The 3D modeling gives us great opportunities. The amount of time we save is tremendous. The drawing of a horse burial for instance took hours in the past, but now the actually making of the pictures takes only 15 minutes. Another advantage is the objective way of collecting our data. Once the horse is rendered it’s very easy to measure distances and see things you could have missed during the actual digging.
Some things we excavate are even harder to collect and bring home in one piece, like fragile wooden objects, whole archaeological pits. In order to make good 3D models of excavation pits we use a minidrone (phantom 3 professional). It’s very easy to investigate some of the features later on. This data is also georeferenced, so all objects are collected in the coordinate system. This makes it possible to connect other scenes and finds in a fast and easy way.
The Sketchfab’s below is an example of a pit. Here where we found a lot of Medieval features like ditches and animal burials, but also Roman rooftiles (tegulae and imbrices) and even a Roman footprint underneath the rooftiles. Follow the links to see the exact locations.
Another great opportunity of making 3D modeling is the way to exhibit it to the public. We made 4 very easy 3D objects with questions for the users and put them on Sketchfab (please see models here).
During one of our exhibitions we provided free VR carton goggles with QR codes which linked the viewers to Sketchfab. That turned out to be a success. Many people like this way of investigating themselves the finds and scenes. In the future we will do this more often and the plan is to animate it.
Another way to display our data is a virtual museum. All the data of the same excavation has been put in this museum. The museum has three levels which shows all kinds of facettes of archaeology. The first level is the museum itself.

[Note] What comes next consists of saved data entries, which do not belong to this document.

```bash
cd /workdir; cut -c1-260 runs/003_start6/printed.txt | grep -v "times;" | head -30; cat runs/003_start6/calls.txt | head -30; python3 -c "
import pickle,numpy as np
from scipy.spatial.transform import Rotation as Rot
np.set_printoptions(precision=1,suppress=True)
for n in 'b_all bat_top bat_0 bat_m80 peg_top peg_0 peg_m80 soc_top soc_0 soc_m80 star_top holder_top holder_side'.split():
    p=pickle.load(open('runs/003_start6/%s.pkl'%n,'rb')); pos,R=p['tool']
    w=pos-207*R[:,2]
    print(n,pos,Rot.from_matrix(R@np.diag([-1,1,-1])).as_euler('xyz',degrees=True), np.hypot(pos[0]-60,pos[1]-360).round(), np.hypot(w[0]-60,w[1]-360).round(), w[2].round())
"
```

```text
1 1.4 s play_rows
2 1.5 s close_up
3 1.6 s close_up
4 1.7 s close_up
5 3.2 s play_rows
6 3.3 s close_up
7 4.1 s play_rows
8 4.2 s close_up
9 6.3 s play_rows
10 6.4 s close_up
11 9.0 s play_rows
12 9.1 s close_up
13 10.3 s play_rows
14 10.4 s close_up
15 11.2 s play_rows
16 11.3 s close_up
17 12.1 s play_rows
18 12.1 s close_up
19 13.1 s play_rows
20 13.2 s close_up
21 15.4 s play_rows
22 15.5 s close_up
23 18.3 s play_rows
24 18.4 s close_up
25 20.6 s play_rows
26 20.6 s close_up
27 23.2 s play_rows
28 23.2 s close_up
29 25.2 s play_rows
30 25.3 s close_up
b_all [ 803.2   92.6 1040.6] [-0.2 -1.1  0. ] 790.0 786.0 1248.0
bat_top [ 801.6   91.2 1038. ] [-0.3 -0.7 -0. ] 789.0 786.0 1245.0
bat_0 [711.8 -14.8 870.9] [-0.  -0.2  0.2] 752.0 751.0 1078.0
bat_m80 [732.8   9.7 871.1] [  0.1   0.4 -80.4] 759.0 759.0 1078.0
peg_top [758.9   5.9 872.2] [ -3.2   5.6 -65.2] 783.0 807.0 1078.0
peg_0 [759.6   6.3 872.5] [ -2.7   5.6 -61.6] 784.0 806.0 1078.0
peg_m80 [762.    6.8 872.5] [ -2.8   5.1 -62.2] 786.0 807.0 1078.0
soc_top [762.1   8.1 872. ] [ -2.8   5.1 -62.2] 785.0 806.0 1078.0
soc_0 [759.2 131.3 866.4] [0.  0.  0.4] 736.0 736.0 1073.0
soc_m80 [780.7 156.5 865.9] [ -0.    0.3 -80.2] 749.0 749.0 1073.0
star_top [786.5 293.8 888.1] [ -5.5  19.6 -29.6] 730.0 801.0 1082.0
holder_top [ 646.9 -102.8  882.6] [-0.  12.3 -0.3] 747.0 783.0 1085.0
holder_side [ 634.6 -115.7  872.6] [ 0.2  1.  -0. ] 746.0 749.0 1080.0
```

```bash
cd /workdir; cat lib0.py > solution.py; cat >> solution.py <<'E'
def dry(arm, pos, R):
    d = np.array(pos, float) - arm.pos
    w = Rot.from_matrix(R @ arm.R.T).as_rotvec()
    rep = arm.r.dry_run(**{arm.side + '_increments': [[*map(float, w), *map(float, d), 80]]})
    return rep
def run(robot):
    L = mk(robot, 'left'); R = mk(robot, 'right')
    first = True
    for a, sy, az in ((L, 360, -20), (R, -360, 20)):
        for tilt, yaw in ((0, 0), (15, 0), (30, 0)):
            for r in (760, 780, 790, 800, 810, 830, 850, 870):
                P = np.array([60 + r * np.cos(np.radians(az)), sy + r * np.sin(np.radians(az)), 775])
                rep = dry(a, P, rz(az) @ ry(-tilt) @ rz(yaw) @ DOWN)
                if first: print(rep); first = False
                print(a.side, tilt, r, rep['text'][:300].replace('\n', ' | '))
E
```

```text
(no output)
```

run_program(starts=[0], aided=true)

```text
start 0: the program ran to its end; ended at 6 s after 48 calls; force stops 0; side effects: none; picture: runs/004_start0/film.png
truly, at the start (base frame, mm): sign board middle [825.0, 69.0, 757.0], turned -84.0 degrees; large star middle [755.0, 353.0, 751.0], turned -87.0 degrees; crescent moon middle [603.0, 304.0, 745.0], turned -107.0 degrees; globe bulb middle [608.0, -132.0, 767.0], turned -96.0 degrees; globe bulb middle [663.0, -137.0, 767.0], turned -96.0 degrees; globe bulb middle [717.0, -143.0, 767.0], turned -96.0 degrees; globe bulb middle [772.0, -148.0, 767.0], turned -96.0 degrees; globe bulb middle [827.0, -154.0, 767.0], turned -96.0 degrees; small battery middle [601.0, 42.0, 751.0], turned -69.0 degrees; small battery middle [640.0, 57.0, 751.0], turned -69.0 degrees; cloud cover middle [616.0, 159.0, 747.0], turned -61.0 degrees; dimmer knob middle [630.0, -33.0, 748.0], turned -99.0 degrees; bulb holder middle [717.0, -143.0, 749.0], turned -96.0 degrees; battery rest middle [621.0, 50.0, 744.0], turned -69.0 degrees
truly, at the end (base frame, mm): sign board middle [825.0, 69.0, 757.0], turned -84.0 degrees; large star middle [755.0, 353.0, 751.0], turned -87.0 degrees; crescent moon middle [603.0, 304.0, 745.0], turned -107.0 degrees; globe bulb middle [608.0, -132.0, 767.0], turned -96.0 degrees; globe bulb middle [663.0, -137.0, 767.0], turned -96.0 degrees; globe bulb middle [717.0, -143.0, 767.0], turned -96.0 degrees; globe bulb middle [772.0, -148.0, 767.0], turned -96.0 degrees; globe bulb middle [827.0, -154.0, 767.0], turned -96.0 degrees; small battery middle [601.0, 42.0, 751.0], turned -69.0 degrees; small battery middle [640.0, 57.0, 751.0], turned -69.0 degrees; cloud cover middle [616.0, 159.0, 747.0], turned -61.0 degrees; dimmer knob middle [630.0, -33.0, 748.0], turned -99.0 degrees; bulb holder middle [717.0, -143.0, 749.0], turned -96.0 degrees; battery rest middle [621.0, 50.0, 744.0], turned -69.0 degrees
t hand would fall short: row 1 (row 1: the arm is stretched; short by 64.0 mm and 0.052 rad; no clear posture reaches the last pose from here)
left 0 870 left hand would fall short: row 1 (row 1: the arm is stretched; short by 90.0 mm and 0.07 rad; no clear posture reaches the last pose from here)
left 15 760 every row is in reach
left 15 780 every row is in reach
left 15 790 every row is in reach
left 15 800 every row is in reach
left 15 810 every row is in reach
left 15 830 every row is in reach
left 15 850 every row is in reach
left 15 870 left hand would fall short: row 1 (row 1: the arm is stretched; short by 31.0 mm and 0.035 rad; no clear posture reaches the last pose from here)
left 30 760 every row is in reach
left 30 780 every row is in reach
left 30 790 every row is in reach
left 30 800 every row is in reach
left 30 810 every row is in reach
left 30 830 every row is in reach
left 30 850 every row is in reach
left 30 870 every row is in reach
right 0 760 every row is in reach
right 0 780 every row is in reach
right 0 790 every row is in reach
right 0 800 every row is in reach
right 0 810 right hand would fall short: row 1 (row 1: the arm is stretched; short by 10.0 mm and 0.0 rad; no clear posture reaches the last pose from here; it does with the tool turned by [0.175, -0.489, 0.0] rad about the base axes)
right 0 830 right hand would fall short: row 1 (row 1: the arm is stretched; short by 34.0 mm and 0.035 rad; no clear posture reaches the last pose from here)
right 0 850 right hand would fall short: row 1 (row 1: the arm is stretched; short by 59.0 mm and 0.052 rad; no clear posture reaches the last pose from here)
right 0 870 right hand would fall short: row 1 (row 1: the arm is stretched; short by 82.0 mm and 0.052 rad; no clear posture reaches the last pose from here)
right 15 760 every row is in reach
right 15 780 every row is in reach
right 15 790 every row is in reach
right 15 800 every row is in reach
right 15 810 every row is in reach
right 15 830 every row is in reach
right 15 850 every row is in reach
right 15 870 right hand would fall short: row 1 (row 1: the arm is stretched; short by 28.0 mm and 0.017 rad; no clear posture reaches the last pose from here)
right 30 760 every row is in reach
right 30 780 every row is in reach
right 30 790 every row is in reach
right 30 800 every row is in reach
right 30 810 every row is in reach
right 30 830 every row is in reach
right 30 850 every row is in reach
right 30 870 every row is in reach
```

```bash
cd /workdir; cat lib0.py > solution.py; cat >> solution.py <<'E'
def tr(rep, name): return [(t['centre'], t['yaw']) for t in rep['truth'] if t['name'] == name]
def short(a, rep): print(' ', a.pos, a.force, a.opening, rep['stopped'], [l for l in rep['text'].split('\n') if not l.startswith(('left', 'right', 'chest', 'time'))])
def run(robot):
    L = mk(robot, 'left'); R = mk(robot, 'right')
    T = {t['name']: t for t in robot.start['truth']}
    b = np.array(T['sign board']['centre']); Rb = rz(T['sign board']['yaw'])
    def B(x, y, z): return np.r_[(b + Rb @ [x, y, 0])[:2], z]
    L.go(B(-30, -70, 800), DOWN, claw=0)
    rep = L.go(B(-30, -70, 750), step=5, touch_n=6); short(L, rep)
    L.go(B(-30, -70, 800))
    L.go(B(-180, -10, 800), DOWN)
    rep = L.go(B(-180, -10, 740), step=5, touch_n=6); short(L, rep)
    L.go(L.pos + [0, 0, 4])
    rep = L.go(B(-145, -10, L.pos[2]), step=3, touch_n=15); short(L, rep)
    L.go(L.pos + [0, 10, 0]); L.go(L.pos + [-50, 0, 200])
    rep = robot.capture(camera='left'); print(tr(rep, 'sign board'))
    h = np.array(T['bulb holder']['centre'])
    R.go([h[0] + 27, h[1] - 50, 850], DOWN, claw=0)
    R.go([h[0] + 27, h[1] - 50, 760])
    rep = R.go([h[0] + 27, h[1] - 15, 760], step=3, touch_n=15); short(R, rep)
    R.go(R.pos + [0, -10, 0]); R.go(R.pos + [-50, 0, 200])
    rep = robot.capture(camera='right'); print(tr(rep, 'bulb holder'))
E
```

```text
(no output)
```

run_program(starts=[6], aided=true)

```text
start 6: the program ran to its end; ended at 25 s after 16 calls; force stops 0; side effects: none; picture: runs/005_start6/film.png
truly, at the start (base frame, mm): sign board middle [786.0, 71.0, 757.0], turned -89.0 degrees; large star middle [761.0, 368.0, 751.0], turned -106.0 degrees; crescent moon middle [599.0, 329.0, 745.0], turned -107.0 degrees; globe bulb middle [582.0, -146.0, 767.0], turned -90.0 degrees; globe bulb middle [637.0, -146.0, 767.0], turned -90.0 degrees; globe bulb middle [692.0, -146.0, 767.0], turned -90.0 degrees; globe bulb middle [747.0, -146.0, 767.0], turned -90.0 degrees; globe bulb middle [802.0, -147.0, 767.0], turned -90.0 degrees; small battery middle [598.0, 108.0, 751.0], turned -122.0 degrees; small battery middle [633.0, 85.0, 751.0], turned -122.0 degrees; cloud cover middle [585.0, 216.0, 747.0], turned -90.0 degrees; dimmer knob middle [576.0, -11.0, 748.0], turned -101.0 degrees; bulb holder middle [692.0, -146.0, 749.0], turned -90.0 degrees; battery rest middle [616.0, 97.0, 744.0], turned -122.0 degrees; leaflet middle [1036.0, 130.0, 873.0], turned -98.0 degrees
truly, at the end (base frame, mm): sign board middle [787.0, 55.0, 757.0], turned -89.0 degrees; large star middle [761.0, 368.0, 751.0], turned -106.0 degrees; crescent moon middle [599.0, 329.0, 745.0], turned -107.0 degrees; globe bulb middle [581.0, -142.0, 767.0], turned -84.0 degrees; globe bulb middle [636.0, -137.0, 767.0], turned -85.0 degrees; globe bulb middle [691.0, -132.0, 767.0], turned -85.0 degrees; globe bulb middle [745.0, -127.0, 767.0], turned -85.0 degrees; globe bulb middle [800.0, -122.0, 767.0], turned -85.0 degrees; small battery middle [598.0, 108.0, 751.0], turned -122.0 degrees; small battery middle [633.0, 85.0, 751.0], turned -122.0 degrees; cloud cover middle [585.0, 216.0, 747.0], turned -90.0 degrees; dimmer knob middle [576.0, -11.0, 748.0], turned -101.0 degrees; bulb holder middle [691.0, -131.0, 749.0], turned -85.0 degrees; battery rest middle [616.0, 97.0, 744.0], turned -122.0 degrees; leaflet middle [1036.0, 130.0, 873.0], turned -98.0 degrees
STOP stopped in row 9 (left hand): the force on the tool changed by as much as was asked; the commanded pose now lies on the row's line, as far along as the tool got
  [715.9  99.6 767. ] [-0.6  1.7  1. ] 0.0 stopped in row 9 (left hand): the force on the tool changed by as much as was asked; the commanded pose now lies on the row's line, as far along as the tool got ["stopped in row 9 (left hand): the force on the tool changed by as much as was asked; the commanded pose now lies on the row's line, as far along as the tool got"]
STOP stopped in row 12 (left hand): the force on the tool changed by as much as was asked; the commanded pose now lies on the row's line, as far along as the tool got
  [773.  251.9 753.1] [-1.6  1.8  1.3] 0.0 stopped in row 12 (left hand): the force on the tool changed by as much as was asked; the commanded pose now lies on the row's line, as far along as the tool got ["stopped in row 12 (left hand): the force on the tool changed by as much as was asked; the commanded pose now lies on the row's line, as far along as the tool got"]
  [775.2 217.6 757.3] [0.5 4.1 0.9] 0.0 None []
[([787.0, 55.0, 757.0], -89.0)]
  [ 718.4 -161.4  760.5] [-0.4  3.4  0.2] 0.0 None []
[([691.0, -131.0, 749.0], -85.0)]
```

Here you can see photographs, 3D objects, 3D scenes and animated Medieval and Roman features and houses. The second level shows a reconstruction of a prehistoric house and landscape. Here you can make a (prehistoric) walk in the park Third level is a minigame which leads to an archaeological pit. The advantage to collect all of these data in a museum is that the user gets a great overview what has been found and in what context. During an exhibition (National day of Archaeology) last weekend, 400 people enjoyed this game.
The game is made in Unreal Engine, some objects made in Blender and all 3D models made with Agisoft Photoscan.
For now it can be played on a desktop or playstation 4 with a Xbox controller. The plan is to make this available for our HTC Vive as soon as possible. This will improve the experience even more.
Thanks again for sharing, Robert!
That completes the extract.